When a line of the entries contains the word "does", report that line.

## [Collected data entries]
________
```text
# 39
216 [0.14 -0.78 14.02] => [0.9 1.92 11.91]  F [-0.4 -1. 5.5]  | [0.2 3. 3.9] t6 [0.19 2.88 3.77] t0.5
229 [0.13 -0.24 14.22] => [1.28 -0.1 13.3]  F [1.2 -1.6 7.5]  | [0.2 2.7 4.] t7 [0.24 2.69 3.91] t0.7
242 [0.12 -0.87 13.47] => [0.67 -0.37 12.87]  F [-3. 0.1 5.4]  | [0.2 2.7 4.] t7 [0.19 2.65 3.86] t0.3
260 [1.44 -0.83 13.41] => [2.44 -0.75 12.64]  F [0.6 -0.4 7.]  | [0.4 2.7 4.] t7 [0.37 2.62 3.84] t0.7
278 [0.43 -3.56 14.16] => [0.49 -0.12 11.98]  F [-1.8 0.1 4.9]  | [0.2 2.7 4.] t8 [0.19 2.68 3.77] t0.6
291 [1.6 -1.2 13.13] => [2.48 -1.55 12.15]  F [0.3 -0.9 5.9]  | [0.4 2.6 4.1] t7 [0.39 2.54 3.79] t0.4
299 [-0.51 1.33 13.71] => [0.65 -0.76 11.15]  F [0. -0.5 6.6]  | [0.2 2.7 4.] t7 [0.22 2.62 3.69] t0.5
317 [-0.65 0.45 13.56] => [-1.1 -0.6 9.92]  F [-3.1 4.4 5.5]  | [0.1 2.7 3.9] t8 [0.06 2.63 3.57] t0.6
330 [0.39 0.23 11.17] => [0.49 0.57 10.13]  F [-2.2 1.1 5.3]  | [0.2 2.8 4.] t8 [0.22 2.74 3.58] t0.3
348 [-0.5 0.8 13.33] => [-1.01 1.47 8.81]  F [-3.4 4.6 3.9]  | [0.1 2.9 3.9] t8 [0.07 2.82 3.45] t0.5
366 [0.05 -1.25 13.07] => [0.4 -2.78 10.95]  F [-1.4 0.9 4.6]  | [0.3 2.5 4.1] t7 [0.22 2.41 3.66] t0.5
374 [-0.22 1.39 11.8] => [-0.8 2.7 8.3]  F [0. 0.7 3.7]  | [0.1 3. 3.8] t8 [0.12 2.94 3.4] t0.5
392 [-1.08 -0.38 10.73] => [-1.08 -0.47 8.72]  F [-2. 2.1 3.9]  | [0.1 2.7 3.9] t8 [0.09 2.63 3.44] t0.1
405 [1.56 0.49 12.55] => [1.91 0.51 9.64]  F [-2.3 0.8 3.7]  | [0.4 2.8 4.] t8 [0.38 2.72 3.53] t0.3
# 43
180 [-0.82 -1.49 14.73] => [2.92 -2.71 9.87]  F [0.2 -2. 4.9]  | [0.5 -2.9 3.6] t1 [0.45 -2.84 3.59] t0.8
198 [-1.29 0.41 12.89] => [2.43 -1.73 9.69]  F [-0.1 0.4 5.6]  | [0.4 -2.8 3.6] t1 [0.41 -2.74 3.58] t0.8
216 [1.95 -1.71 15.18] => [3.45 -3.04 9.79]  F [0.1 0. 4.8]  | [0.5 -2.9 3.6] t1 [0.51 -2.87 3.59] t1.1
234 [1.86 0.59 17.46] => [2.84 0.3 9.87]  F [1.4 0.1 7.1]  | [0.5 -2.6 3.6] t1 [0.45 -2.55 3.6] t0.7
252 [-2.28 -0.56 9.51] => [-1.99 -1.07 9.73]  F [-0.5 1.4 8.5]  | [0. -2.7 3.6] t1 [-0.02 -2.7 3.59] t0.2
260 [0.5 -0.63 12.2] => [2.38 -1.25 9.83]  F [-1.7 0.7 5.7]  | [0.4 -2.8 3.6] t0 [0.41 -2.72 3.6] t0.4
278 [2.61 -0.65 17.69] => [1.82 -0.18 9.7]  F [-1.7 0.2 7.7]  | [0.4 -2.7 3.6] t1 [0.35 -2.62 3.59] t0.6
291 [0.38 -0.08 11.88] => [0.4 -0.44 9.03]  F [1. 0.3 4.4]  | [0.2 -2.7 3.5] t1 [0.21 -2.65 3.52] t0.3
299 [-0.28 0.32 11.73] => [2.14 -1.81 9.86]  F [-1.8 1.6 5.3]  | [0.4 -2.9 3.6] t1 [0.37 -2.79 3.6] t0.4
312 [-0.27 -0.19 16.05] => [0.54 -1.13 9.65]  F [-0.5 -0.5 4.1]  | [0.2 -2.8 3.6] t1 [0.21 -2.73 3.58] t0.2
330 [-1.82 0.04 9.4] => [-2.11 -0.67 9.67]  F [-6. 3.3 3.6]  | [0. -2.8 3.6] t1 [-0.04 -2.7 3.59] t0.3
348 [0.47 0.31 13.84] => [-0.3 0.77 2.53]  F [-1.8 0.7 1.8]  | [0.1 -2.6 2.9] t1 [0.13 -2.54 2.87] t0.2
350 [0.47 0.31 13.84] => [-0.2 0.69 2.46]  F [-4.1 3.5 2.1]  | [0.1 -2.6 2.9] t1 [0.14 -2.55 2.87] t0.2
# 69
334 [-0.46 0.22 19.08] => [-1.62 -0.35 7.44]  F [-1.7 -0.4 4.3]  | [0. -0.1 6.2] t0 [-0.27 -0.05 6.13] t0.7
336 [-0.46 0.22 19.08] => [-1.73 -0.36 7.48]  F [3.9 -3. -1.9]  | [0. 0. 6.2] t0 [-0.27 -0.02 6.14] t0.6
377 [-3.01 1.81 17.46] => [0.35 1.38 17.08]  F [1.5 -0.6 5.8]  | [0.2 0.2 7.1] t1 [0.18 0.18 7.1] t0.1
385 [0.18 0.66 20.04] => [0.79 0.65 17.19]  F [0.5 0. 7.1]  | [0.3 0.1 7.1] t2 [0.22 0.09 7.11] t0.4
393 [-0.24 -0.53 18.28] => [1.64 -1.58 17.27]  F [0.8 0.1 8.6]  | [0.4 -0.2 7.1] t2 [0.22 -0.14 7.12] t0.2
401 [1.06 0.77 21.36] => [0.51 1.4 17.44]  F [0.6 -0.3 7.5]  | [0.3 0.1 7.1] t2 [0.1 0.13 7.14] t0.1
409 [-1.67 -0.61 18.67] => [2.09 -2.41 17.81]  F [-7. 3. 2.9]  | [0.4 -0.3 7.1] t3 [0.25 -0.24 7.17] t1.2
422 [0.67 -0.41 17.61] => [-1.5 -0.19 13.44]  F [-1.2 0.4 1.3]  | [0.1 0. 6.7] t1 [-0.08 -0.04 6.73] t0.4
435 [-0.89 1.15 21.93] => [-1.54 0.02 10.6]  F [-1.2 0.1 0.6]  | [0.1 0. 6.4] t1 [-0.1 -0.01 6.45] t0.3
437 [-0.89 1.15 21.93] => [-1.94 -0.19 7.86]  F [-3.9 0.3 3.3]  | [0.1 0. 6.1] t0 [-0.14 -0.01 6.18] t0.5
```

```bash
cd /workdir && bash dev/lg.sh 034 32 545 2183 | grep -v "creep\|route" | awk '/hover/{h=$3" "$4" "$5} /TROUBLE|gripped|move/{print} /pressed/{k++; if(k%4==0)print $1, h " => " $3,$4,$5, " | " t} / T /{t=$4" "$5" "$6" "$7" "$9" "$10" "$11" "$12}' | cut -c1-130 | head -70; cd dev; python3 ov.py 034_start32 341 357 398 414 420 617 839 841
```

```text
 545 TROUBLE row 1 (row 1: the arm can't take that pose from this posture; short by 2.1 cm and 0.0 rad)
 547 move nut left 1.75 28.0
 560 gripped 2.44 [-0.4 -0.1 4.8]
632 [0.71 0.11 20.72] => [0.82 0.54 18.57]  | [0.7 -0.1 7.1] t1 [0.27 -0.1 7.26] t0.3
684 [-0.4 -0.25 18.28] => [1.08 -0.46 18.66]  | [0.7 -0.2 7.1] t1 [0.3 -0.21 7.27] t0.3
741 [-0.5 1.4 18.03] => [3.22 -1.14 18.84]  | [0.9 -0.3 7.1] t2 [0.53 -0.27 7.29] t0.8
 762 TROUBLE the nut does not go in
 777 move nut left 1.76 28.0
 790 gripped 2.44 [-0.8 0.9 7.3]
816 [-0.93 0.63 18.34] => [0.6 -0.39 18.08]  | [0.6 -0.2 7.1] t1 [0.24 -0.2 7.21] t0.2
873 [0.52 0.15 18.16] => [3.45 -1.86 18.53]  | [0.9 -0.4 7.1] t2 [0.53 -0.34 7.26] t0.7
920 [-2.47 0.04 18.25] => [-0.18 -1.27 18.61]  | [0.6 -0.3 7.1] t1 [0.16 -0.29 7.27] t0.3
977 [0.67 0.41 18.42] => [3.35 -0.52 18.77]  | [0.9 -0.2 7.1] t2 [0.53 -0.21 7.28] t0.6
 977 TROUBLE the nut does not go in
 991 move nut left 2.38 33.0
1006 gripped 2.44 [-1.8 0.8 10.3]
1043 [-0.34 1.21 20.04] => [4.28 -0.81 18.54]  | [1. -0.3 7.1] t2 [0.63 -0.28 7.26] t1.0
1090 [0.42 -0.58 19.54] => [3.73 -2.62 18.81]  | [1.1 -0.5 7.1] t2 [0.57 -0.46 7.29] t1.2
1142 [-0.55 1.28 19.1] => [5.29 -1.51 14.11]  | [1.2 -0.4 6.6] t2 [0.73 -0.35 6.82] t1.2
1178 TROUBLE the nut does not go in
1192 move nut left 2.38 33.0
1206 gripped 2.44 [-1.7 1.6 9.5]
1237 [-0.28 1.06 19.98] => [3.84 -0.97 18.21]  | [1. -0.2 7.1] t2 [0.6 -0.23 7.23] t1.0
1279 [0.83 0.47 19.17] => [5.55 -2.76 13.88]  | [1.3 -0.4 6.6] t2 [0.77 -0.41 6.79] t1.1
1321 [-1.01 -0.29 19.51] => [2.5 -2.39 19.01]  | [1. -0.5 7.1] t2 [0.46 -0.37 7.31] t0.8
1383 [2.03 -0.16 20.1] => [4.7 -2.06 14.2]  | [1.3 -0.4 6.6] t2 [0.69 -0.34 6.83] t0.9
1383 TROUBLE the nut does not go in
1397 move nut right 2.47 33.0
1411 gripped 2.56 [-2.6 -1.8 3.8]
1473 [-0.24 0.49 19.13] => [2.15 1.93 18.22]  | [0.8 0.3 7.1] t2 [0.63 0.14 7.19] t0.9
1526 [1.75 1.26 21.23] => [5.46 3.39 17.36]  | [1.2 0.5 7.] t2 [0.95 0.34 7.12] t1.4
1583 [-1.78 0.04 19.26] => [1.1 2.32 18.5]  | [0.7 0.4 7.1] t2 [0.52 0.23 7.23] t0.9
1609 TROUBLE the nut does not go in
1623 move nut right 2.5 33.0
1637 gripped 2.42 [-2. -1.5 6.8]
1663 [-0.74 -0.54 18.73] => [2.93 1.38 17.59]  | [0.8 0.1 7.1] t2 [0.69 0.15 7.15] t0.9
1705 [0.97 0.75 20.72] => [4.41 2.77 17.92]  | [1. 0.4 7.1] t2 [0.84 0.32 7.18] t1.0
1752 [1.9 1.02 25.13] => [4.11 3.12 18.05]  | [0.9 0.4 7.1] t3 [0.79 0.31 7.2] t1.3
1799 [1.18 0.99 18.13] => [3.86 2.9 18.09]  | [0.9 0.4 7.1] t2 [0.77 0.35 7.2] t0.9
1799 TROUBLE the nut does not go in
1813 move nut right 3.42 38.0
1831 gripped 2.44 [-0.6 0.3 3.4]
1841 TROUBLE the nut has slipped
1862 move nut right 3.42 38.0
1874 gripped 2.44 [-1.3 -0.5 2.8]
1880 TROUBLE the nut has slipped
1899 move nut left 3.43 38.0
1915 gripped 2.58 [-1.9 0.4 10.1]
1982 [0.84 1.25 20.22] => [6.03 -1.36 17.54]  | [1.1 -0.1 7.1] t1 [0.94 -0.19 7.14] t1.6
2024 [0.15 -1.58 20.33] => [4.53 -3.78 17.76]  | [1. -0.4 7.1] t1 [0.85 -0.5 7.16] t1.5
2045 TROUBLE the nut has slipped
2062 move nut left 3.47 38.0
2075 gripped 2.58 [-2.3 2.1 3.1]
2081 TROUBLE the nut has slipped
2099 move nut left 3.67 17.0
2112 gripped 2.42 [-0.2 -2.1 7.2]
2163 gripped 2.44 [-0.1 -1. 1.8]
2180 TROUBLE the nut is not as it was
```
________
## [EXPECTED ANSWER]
 762 TROUBLE the nut does not go in
 977 TROUBLE the nut does not go in
1178 TROUBLE the nut does not go in
1383 TROUBLE the nut does not go in
1609 TROUBLE the nut does not go in
1799 TROUBLE the nut does not go in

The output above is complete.